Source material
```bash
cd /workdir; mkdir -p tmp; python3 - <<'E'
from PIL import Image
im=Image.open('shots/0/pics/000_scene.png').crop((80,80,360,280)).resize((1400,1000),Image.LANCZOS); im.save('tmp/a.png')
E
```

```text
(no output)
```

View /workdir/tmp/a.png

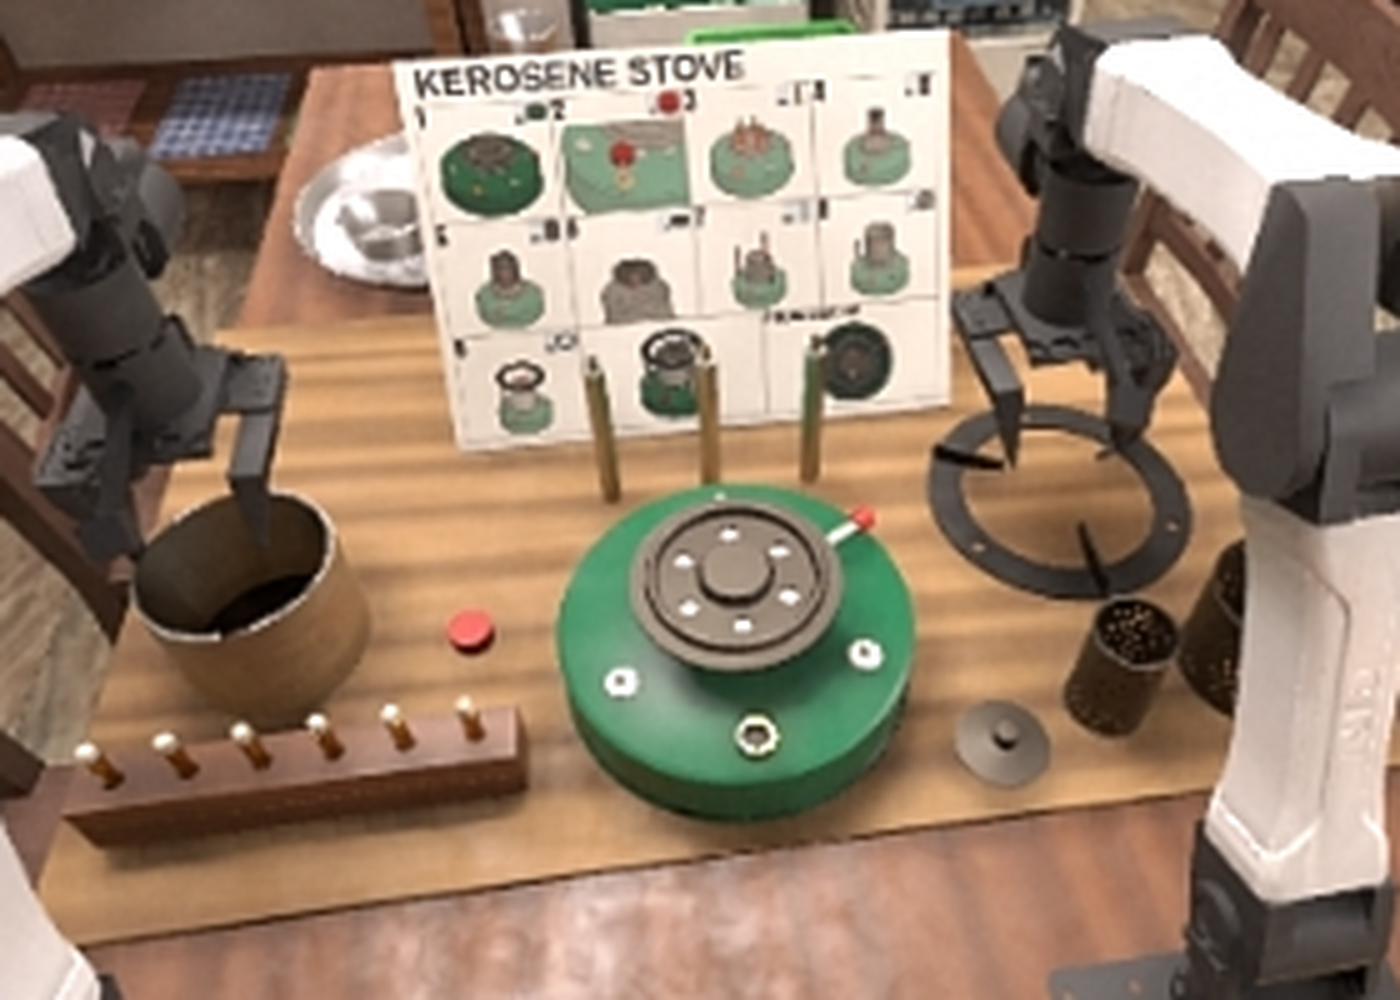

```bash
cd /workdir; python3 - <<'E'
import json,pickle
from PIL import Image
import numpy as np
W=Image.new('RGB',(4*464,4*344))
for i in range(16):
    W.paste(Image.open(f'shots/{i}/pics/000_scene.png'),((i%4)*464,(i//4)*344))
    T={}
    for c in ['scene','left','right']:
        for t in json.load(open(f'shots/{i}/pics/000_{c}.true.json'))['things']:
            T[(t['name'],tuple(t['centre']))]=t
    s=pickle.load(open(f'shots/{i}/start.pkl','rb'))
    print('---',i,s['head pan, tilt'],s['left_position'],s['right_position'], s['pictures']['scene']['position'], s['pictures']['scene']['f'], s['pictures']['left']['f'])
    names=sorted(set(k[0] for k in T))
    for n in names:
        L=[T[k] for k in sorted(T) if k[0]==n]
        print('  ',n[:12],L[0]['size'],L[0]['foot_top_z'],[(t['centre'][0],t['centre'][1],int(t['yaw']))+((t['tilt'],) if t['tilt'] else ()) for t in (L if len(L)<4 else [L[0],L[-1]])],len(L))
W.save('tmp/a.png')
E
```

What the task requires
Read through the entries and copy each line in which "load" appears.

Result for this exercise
        for t in json.load(open(f'shots/{i}/pics/000_{c}.true.json'))['things']:
    s=pickle.load(open(f'shots/{i}/start.pkl','rb'))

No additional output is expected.